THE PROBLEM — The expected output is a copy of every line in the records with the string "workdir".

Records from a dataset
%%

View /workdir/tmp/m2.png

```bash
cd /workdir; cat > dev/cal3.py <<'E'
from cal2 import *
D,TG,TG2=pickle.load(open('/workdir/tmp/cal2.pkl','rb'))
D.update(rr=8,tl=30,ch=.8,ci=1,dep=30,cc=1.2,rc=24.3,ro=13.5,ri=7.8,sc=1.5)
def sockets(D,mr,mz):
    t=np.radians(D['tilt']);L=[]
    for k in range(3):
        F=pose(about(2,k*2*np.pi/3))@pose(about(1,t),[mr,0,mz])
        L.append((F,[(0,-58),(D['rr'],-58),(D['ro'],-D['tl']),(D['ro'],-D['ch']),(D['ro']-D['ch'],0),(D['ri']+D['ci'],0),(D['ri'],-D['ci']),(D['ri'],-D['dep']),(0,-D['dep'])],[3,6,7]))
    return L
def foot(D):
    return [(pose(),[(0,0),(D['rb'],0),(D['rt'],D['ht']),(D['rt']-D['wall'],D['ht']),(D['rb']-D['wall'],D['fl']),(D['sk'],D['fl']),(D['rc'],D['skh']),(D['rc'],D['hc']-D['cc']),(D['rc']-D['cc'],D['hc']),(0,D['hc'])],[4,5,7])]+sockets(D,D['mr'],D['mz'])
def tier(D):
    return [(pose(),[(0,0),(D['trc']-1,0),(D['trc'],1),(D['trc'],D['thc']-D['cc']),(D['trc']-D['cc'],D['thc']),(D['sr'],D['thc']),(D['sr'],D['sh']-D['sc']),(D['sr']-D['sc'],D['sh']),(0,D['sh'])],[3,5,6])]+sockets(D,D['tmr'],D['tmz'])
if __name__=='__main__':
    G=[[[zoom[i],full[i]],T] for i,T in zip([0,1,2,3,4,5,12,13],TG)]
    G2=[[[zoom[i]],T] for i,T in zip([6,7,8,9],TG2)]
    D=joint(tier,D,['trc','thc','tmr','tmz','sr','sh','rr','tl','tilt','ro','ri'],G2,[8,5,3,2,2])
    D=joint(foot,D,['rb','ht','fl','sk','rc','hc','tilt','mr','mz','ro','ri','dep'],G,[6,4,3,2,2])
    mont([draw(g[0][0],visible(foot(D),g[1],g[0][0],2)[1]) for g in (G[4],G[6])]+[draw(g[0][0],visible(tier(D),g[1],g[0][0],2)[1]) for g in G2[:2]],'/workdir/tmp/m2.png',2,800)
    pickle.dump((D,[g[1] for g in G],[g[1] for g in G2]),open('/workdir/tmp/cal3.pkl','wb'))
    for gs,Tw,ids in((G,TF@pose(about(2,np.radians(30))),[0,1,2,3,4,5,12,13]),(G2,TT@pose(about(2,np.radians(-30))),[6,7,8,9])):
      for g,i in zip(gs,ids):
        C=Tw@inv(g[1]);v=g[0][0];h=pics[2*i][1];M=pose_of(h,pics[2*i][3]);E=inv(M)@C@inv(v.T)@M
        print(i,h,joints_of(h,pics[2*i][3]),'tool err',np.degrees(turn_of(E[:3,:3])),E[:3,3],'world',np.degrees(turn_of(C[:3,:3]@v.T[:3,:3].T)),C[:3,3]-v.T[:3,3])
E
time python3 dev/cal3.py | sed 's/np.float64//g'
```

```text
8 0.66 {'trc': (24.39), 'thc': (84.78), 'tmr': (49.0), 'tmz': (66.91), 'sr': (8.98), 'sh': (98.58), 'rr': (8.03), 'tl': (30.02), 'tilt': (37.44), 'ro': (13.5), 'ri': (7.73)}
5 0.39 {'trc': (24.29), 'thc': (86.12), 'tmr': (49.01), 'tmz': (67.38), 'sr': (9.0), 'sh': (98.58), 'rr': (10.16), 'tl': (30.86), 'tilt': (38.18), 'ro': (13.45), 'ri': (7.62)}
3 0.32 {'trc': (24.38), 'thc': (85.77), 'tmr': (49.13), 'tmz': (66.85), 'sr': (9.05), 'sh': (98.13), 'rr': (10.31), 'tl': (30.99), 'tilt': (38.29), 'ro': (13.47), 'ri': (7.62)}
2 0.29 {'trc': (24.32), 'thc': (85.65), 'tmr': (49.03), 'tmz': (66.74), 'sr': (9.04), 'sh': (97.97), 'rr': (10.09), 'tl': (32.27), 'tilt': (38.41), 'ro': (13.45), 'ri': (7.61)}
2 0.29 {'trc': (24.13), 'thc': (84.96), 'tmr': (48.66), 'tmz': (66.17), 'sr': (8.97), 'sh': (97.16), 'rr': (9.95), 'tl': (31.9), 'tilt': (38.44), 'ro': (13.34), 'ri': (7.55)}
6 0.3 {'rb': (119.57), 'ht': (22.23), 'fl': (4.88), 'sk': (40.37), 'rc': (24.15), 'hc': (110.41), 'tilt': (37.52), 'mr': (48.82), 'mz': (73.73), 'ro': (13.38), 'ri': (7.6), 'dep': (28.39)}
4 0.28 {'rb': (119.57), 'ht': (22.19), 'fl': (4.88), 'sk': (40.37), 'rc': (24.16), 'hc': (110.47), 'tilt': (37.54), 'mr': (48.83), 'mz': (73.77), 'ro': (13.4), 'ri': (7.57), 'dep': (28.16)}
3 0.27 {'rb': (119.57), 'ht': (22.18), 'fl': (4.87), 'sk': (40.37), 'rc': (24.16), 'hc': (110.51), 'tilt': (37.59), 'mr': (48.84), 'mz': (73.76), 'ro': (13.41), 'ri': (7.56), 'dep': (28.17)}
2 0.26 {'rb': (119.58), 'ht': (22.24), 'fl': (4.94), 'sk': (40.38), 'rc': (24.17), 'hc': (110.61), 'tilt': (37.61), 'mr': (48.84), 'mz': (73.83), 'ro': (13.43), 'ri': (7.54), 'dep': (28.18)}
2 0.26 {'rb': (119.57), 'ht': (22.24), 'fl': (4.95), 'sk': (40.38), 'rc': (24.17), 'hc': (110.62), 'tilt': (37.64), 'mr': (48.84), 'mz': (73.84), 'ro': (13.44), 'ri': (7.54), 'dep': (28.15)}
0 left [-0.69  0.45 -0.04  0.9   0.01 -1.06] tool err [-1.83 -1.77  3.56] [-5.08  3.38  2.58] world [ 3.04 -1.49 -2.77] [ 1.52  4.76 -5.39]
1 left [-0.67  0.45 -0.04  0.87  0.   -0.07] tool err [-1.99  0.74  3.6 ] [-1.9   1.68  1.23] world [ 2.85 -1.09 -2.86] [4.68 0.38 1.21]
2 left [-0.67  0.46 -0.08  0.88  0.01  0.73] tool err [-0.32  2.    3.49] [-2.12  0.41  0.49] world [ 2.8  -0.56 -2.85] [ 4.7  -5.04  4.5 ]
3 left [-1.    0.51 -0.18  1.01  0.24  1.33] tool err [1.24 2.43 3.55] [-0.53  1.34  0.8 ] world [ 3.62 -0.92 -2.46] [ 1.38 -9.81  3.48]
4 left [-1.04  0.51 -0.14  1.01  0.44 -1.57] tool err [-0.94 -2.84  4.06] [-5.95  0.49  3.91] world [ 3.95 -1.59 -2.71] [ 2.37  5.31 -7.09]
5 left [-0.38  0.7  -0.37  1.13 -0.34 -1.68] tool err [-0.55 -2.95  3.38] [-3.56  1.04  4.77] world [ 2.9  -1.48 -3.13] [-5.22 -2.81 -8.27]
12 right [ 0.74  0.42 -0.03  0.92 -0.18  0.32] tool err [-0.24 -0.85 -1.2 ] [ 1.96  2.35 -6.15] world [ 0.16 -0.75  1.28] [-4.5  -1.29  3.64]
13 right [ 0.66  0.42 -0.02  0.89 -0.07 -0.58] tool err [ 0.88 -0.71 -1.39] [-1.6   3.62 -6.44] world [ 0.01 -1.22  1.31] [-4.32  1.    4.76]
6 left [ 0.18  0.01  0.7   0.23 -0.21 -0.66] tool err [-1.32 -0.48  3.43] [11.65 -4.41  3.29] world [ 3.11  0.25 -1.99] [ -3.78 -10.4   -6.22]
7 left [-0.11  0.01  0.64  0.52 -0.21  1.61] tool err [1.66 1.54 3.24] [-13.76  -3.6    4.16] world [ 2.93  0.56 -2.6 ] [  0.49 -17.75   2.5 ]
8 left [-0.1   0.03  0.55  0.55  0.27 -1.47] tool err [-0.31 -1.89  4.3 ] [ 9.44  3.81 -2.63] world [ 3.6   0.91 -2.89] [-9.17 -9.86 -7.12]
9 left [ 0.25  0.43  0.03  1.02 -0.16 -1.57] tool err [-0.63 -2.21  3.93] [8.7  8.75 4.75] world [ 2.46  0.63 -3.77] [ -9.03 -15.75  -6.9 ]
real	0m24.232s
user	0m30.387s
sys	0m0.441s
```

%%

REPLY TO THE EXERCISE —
View /workdir/tmp/m2.png
cd /workdir; cat > dev/cal3.py <<'E'
D,TG,TG2=pickle.load(open('/workdir/tmp/cal2.pkl','rb'))
    mont([draw(g[0][0],visible(foot(D),g[1],g[0][0],2)[1]) for g in (G[4],G[6])]+[draw(g[0][0],visible(tier(D),g[1],g[0][0],2)[1]) for g in G2[:2]],'/workdir/tmp/m2.png',2,800)
    pickle.dump((D,[g[1] for g in G],[g[1] for g in G2]),open('/workdir/tmp/cal3.pkl','wb'))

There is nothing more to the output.